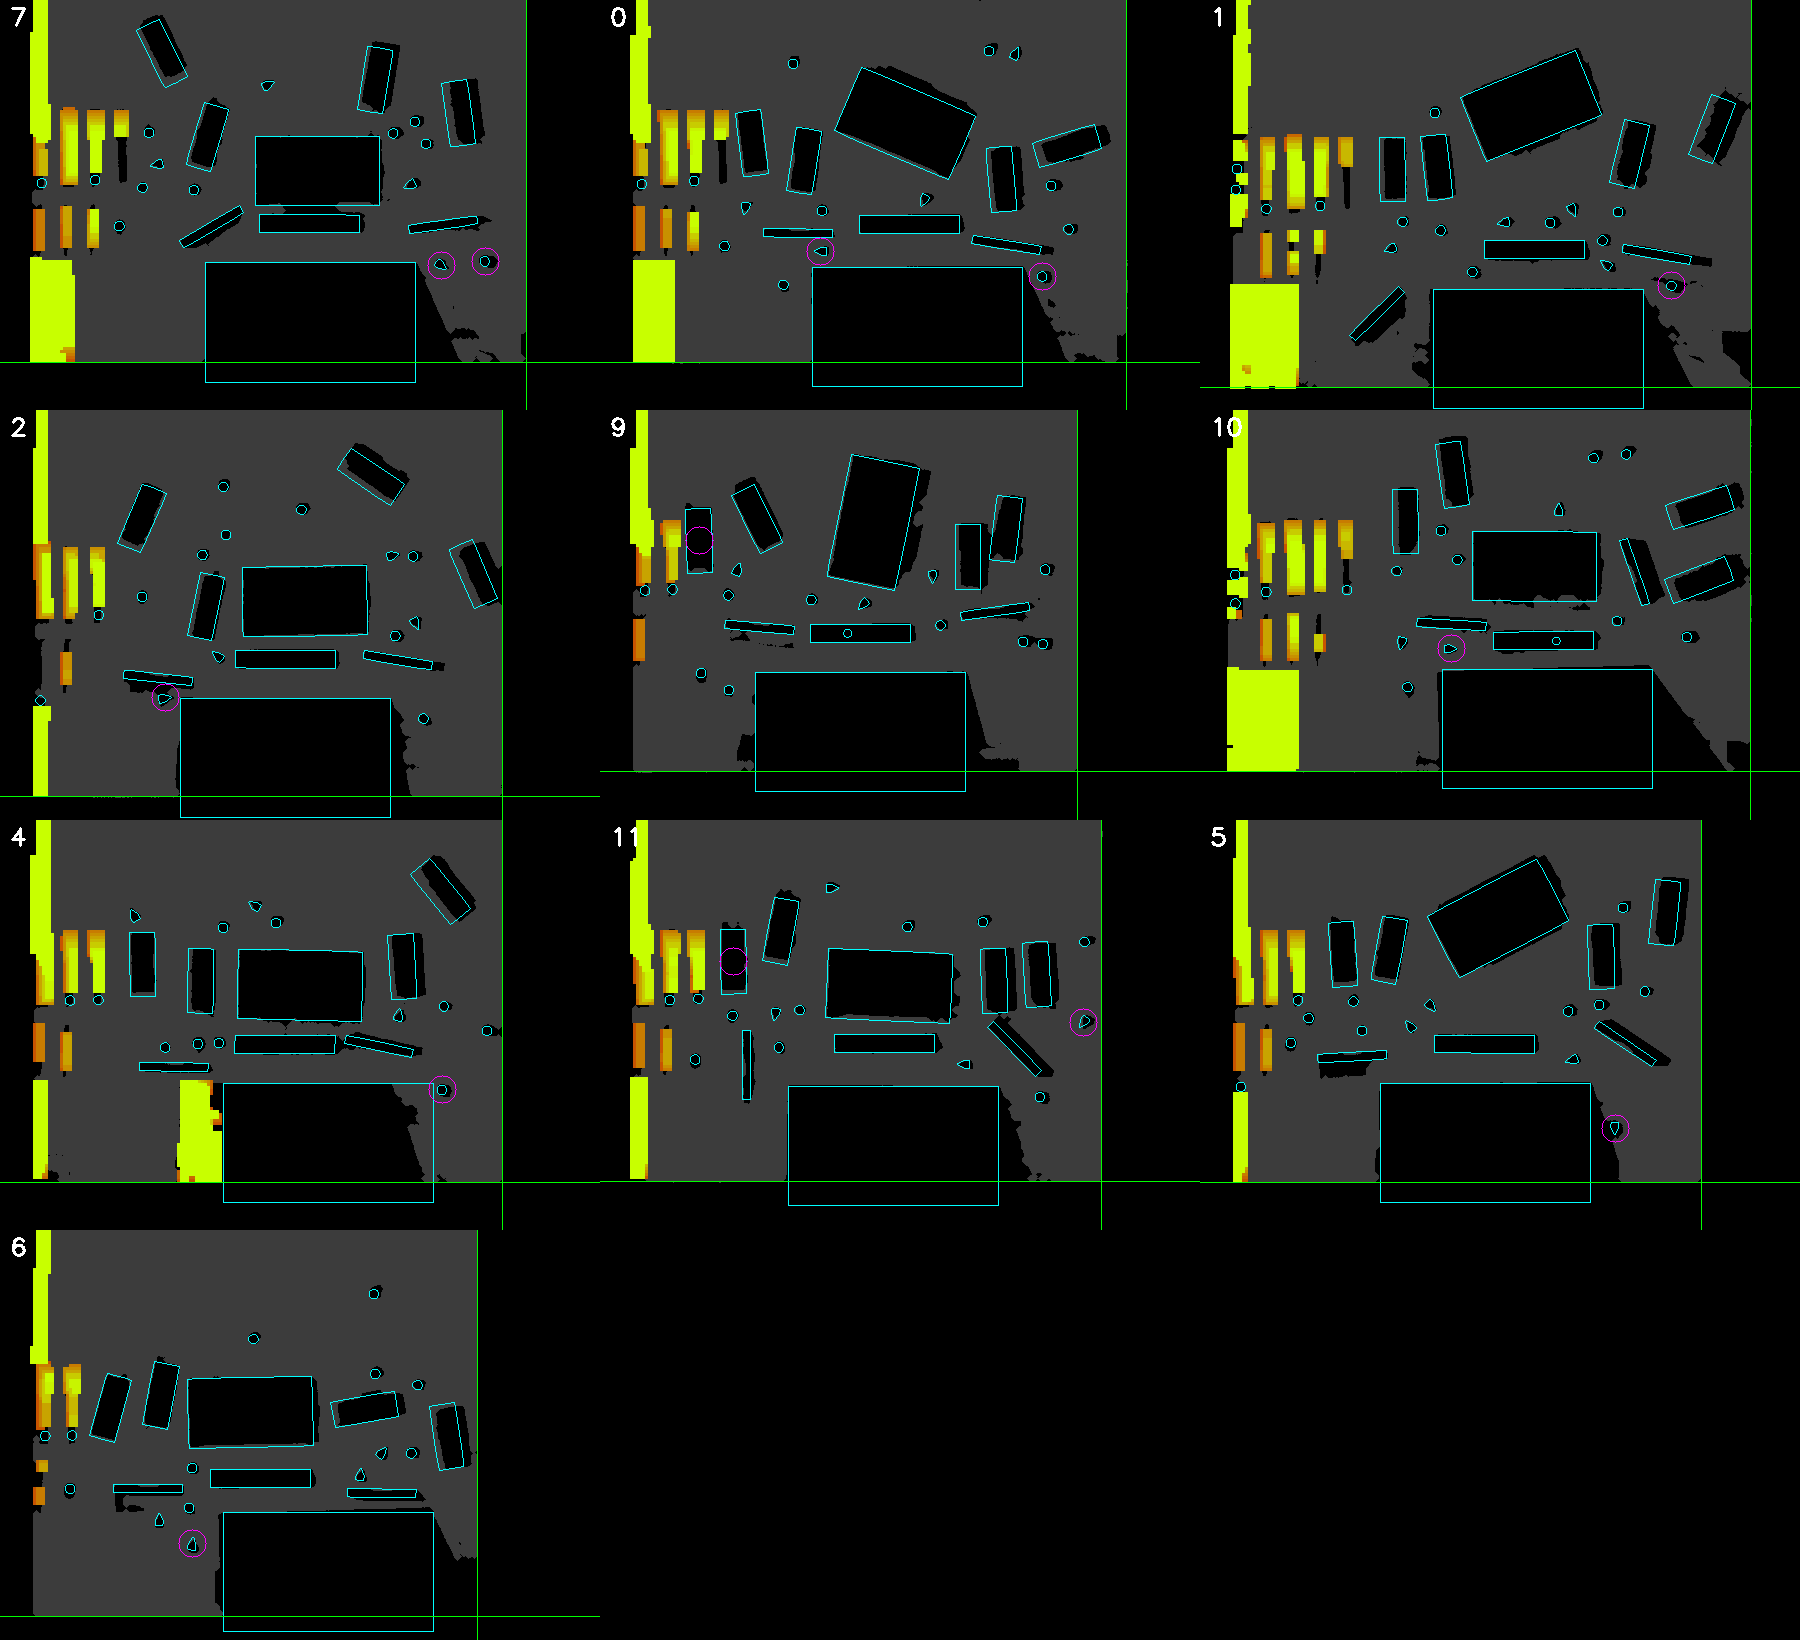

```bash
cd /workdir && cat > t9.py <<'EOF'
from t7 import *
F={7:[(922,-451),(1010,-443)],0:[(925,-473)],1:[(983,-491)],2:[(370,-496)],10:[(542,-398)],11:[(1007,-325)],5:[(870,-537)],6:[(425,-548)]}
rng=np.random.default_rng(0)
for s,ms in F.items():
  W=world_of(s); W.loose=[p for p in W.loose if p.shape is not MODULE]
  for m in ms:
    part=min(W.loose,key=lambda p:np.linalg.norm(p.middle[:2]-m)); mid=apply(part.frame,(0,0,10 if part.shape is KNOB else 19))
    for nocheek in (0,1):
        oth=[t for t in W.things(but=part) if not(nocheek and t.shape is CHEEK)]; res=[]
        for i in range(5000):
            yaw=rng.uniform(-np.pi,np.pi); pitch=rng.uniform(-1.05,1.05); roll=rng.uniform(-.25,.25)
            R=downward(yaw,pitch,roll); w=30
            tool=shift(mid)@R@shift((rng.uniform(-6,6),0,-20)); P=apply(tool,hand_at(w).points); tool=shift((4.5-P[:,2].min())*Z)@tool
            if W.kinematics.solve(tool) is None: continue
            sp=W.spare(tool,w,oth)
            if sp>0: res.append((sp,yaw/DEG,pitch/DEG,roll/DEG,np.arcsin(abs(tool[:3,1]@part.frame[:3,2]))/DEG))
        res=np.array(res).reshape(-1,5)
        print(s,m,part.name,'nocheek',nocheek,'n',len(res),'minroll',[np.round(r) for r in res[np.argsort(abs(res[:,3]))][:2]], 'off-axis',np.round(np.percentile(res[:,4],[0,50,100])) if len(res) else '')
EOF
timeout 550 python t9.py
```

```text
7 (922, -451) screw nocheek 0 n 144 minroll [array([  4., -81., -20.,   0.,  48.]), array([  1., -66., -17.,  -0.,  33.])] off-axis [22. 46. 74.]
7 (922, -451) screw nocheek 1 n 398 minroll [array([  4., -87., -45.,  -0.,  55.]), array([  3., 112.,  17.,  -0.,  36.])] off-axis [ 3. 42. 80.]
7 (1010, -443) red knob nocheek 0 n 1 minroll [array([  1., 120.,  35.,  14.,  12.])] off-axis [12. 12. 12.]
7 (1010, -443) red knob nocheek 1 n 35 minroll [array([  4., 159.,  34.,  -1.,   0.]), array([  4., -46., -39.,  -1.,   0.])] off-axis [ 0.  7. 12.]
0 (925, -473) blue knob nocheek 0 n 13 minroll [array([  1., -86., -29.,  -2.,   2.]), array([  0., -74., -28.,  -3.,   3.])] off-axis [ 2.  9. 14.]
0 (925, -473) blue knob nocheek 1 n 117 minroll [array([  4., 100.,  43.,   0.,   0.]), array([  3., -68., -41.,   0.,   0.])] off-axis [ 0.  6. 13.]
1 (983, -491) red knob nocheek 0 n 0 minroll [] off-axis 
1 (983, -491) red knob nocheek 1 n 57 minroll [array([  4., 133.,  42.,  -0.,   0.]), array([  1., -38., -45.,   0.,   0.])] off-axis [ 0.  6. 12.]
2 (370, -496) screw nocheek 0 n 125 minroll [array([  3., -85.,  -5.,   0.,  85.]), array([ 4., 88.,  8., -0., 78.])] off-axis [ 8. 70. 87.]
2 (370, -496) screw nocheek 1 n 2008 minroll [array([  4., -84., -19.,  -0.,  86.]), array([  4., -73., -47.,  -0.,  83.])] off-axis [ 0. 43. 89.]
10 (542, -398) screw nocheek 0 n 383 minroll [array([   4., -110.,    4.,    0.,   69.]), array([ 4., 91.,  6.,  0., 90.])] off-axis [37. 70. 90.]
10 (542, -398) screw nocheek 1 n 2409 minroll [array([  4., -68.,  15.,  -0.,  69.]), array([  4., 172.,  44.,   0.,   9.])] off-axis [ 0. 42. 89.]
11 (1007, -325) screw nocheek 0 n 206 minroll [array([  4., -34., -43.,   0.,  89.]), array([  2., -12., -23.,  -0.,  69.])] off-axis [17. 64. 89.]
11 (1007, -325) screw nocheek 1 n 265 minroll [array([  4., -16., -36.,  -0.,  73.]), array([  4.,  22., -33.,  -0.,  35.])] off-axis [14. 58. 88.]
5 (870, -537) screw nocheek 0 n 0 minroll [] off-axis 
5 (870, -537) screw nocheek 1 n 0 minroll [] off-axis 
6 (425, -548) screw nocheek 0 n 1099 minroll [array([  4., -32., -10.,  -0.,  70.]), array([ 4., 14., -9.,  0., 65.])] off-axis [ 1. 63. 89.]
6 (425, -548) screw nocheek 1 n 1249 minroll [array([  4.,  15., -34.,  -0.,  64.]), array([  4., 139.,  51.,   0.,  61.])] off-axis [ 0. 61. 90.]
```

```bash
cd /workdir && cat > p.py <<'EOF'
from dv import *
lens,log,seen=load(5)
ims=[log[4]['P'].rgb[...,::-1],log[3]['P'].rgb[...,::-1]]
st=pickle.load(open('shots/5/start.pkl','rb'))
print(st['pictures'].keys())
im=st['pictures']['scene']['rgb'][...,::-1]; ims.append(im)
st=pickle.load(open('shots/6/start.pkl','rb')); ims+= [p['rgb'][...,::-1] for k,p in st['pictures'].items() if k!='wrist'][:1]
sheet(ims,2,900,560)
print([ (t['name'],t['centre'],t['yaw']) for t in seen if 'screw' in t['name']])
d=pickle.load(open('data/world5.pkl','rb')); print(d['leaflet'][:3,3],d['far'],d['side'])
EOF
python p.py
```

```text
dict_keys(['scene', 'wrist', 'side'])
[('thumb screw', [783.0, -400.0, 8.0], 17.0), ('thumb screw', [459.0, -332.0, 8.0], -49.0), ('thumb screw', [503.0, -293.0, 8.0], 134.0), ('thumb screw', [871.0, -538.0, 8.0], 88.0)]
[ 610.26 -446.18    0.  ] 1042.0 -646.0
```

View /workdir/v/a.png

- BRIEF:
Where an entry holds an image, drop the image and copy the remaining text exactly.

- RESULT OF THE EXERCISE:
```bash
cd /workdir && cat > t9.py <<'EOF'
from t7 import *
F={7:[(922,-451),(1010,-443)],0:[(925,-473)],1:[(983,-491)],2:[(370,-496)],10:[(542,-398)],11:[(1007,-325)],5:[(870,-537)],6:[(425,-548)]}
rng=np.random.default_rng(0)
for s,ms in F.items():
  W=world_of(s); W.loose=[p for p in W.loose if p.shape is not MODULE]
  for m in ms:
    part=min(W.loose,key=lambda p:np.linalg.norm(p.middle[:2]-m)); mid=apply(part.frame,(0,0,10 if part.shape is KNOB else 19))
    for nocheek in (0,1):
        oth=[t for t in W.things(but=part) if not(nocheek and t.shape is CHEEK)]; res=[]
        for i in range(5000):
            yaw=rng.uniform(-np.pi,np.pi); pitch=rng.uniform(-1.05,1.05); roll=rng.uniform(-.25,.25)
            R=downward(yaw,pitch,roll); w=30
            tool=shift(mid)@R@shift((rng.uniform(-6,6),0,-20)); P=apply(tool,hand_at(w).points); tool=shift((4.5-P[:,2].min())*Z)@tool
            if W.kinematics.solve(tool) is None: continue
            sp=W.spare(tool,w,oth)
            if sp>0: res.append((sp,yaw/DEG,pitch/DEG,roll/DEG,np.arcsin(abs(tool[:3,1]@part.frame[:3,2]))/DEG))
        res=np.array(res).reshape(-1,5)
        print(s,m,part.name,'nocheek',nocheek,'n',len(res),'minroll',[np.round(r) for r in res[np.argsort(abs(res[:,3]))][:2]], 'off-axis',np.round(np.percentile(res[:,4],[0,50,100])) if len(res) else '')
EOF
timeout 550 python t9.py
```

```text
7 (922, -451) screw nocheek 0 n 144 minroll [array([  4., -81., -20.,   0.,  48.]), array([  1., -66., -17.,  -0.,  33.])] off-axis [22. 46. 74.]
7 (922, -451) screw nocheek 1 n 398 minroll [array([  4., -87., -45.,  -0.,  55.]), array([  3., 112.,  17.,  -0.,  36.])] off-axis [ 3. 42. 80.]
7 (1010, -443) red knob nocheek 0 n 1 minroll [array([  1., 120.,  35.,  14.,  12.])] off-axis [12. 12. 12.]
7 (1010, -443) red knob nocheek 1 n 35 minroll [array([  4., 159.,  34.,  -1.,   0.]), array([  4., -46., -39.,  -1.,   0.])] off-axis [ 0.  7. 12.]
0 (925, -473) blue knob nocheek 0 n 13 minroll [array([  1., -86., -29.,  -2.,   2.]), array([  0., -74., -28.,  -3.,   3.])] off-axis [ 2.  9. 14.]
0 (925, -473) blue knob nocheek 1 n 117 minroll [array([  4., 100.,  43.,   0.,   0.]), array([  3., -68., -41.,   0.,   0.])] off-axis [ 0.  6. 13.]
1 (983, -491) red knob nocheek 0 n 0 minroll [] off-axis 
1 (983, -491) red knob nocheek 1 n 57 minroll [array([  4., 133.,  42.,  -0.,   0.]), array([  1., -38., -45.,   0.,   0.])] off-axis [ 0.  6. 12.]
2 (370, -496) screw nocheek 0 n 125 minroll [array([  3., -85.,  -5.,   0.,  85.]), array([ 4., 88.,  8., -0., 78.])] off-axis [ 8. 70. 87.]
2 (370, -496) screw nocheek 1 n 2008 minroll [array([  4., -84., -19.,  -0.,  86.]), array([  4., -73., -47.,  -0.,  83.])] off-axis [ 0. 43. 89.]
10 (542, -398) screw nocheek 0 n 383 minroll [array([   4., -110.,    4.,    0.,   69.]), array([ 4., 91.,  6.,  0., 90.])] off-axis [37. 70. 90.]
10 (542, -398) screw nocheek 1 n 2409 minroll [array([  4., -68.,  15.,  -0.,  69.]), array([  4., 172.,  44.,   0.,   9.])] off-axis [ 0. 42. 89.]
11 (1007, -325) screw nocheek 0 n 206 minroll [array([  4., -34., -43.,   0.,  89.]), array([  2., -12., -23.,  -0.,  69.])] off-axis [17. 64. 89.]
11 (1007, -325) screw nocheek 1 n 265 minroll [array([  4., -16., -36.,  -0.,  73.]), array([  4.,  22., -33.,  -0.,  35.])] off-axis [14. 58. 88.]
5 (870, -537) screw nocheek 0 n 0 minroll [] off-axis 
5 (870, -537) screw nocheek 1 n 0 minroll [] off-axis 
6 (425, -548) screw nocheek 0 n 1099 minroll [array([  4., -32., -10.,  -0.,  70.]), array([ 4., 14., -9.,  0., 65.])] off-axis [ 1. 63. 89.]
6 (425, -548) screw nocheek 1 n 1249 minroll [array([  4.,  15., -34.,  -0.,  64.]), array([  4., 139.,  51.,   0.,  61.])] off-axis [ 0. 61. 90.]
```

```bash
cd /workdir && cat > p.py <<'EOF'
from dv import *
lens,log,seen=load(5)
ims=[log[4]['P'].rgb[...,::-1],log[3]['P'].rgb[...,::-1]]
st=pickle.load(open('shots/5/start.pkl','rb'))
print(st['pictures'].keys())
im=st['pictures']['scene']['rgb'][...,::-1]; ims.append(im)
st=pickle.load(open('shots/6/start.pkl','rb')); ims+= [p['rgb'][...,::-1] for k,p in st['pictures'].items() if k!='wrist'][:1]
sheet(ims,2,900,560)
print([ (t['name'],t['centre'],t['yaw']) for t in seen if 'screw' in t['name']])
d=pickle.load(open('data/world5.pkl','rb')); print(d['leaflet'][:3,3],d['far'],d['side'])
EOF
python p.py
```

```text
dict_keys(['scene', 'wrist', 'side'])
[('thumb screw', [783.0, -400.0, 8.0], 17.0), ('thumb screw', [459.0, -332.0, 8.0], -49.0), ('thumb screw', [503.0, -293.0, 8.0], 134.0), ('thumb screw', [871.0, -538.0, 8.0], 88.0)]
[ 610.26 -446.18    0.  ] 1042.0 -646.0
```

View /workdir/v/a.png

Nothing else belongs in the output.